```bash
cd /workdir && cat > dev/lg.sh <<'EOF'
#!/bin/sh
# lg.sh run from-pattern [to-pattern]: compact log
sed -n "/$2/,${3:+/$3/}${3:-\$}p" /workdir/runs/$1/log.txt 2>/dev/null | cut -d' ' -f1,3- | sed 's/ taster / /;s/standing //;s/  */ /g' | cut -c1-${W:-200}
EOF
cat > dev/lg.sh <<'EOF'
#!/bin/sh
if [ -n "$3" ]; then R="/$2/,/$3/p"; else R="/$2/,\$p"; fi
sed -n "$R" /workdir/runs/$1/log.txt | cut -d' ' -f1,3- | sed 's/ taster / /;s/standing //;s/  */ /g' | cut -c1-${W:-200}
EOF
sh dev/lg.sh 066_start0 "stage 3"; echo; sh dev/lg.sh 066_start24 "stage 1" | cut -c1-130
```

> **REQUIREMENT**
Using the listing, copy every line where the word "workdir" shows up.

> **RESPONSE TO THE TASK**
cd /workdir && cat > dev/lg.sh <<'EOF'
sed -n "/$2/,${3:+/$3/}${3:-\$}p" /workdir/runs/$1/log.txt 2>/dev/null | cut -d' ' -f1,3- | sed 's/ taster / /;s/standing //;s/  */ /g' | cut -c1-${W:-200}
sed -n "$R" /workdir/runs/$1/log.txt | cut -d' ' -f1,3- | sed 's/ taster / /;s/standing //;s/  */ /g' | cut -c1-${W:-200}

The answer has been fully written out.